"Falta de oportunidades empurra jovens para o risco", denuncia ONG REJAC

12/05/2026 em Educação

Compartilhe:
"Falta de oportunidades empurra jovens para o risco", denuncia ONG REJAC

O abandono escolar, a delinquência juvenil, o consumo de drogas e álcool, a prostituição e a falta de formação técnica e emprego são os principais problemas que afetam os jovens nas regiões da Guiné-Bissau. O alerta é de Rosário Cabi, coordenador da Rede de Jovens Adolescentes e Crianças (REJAC), em entrevista concedida hoje (12.05) ao Jornal Capital News.

Para o ativista, a situação da juventude fora dos grandes centros urbanos "tem vindo a crescer silenciosamente" e compromete o futuro de milhares de adolescentes. Descreveu que o abandono escolar lidera os desafios. Pobreza, gravidez precoce, casamentos prematuros, longas distâncias até às escolas e falta de perspetivas levam muitos jovens a deixar os estudos.

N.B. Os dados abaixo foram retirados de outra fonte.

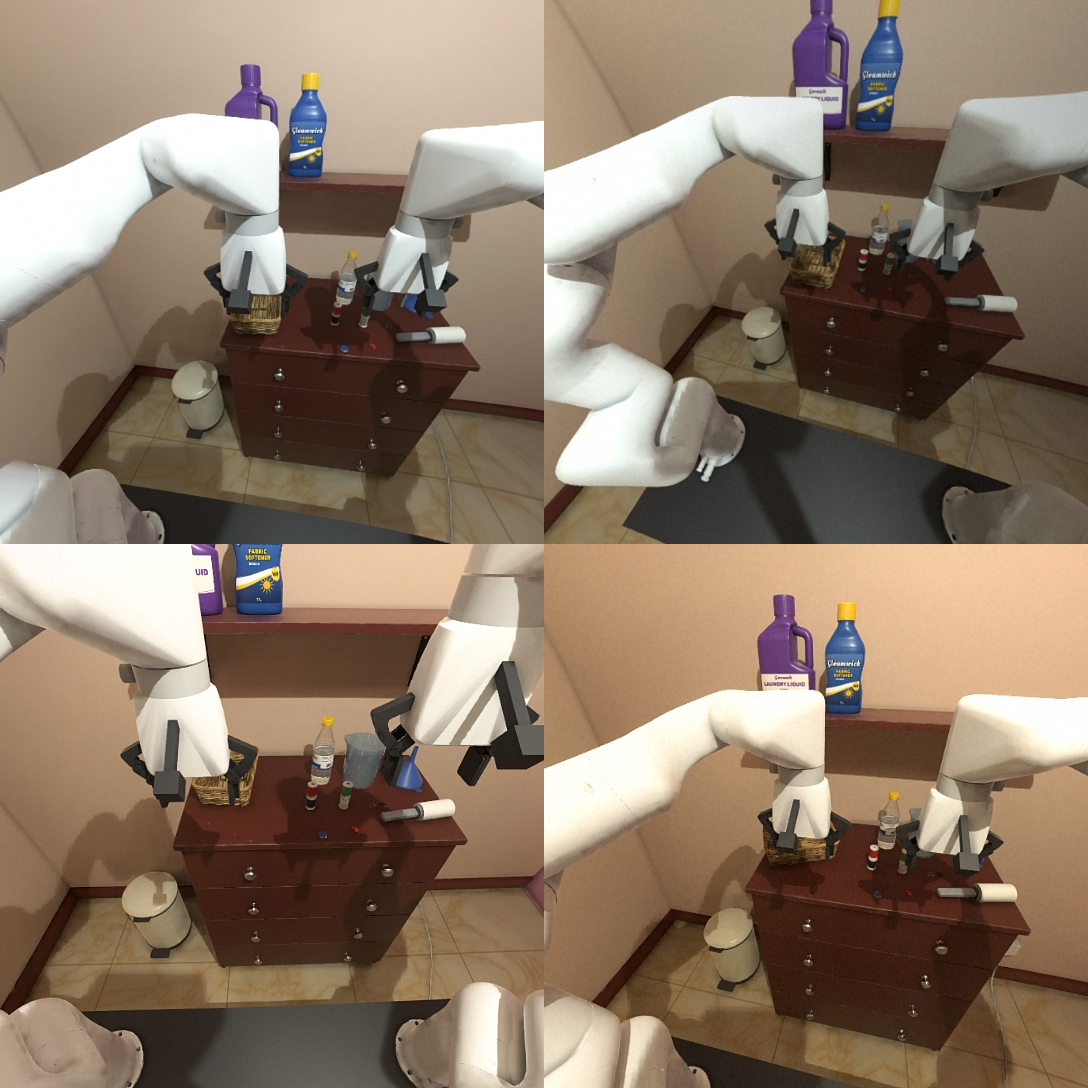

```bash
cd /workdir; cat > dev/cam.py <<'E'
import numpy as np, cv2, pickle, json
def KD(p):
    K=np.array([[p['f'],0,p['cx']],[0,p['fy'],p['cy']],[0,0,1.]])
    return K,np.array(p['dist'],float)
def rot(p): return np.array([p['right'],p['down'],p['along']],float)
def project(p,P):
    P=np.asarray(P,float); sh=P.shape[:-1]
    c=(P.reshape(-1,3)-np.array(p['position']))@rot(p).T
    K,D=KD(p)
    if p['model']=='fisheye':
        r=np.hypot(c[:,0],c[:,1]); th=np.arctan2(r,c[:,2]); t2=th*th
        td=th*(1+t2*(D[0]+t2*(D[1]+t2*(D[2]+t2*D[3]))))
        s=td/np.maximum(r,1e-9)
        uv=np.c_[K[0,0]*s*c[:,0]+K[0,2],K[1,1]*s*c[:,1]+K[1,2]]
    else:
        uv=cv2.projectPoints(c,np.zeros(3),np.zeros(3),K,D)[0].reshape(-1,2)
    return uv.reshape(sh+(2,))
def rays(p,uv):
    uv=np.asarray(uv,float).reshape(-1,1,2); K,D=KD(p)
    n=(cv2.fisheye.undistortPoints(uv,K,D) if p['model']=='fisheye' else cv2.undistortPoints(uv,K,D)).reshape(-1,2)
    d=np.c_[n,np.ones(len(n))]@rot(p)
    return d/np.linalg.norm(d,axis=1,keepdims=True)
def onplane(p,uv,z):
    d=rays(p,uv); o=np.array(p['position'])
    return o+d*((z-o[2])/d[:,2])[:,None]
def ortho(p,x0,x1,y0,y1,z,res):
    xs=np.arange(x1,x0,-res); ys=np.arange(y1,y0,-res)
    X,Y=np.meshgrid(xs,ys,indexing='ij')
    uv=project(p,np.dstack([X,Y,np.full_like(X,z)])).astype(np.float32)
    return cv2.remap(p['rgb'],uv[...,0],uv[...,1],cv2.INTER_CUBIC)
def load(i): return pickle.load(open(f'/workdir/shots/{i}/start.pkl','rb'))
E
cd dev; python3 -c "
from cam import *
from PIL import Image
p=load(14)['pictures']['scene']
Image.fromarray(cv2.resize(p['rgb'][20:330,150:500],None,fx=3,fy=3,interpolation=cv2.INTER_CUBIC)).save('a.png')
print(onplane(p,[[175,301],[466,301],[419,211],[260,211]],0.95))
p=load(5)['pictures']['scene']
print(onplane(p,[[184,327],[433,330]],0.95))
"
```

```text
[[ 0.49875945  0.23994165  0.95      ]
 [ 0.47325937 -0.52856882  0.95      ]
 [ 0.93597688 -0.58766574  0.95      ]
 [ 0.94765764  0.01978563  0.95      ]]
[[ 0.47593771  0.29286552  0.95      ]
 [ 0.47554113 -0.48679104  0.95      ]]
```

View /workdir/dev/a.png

"Quando um adolescente abandona os estudos, fica mais vulnerável à exclusão social e a comportamentos de risco", afirmou.

O coordenador associa o abandono escolar ao aumento de casos de roubos, violência e conflitos entre grupos de jovens. Para ele, a delinquência reflete "falta de acompanhamento familiar, desemprego e ausência de atividades educativas e recreativas".

O ativista guineense critica o acesso fácil a bebidas alcoólicas e drogas por menores de idade.

"Alguns jovens usam essas substâncias como forma de escapar aos problemas familiares, pobreza e falta de esperança no futuro", explicou e disse ainda que "as consequências incluem violência, problemas de saúde mental, acidentes e abandono familiar".

Cabi chamou a atenção para a exploração sexual de adolescentes, agravada pela desigualdade social e falta de proteção.

"A falta de condições económicas, desemprego e ausência de apoio social levam algumas jovens a envolverem-se em práticas de exploração sexual para sobreviver", disse.

O líder associativo destacou ainda que a escassez de centros de formação técnica e profissional também limita os jovens que não seguem para o ensino superior. Áreas como mecânica, agricultura moderna, informática, costura e empreendedorismo poderiam gerar emprego, mas "a falta desses centros aumenta o desemprego juvenil".

Para o coordenador da REJAC, o desemprego prolongado gera "sentimento de revolta, frustração e desespero" entre os jovens. Defende ações urgentes do Estado, organizações juvenis, sociedade civil, líderes comunitários, parceiros internacionais e famílias.

"É fundamental investir na educação, criar centros de formação profissional, desenvolver programas de emprego juvenil, apoiar o empreendedorismo e reforçar campanhas contra drogas, álcool e exploração sexual", afirmou.

Cabi ressaltou que "a juventude representa a esperança e a força de desenvolvimento de qualquer nação". E alertou que "ignorar os desafios que afetam a juventude hoje significa comprometer o futuro do país amanhã".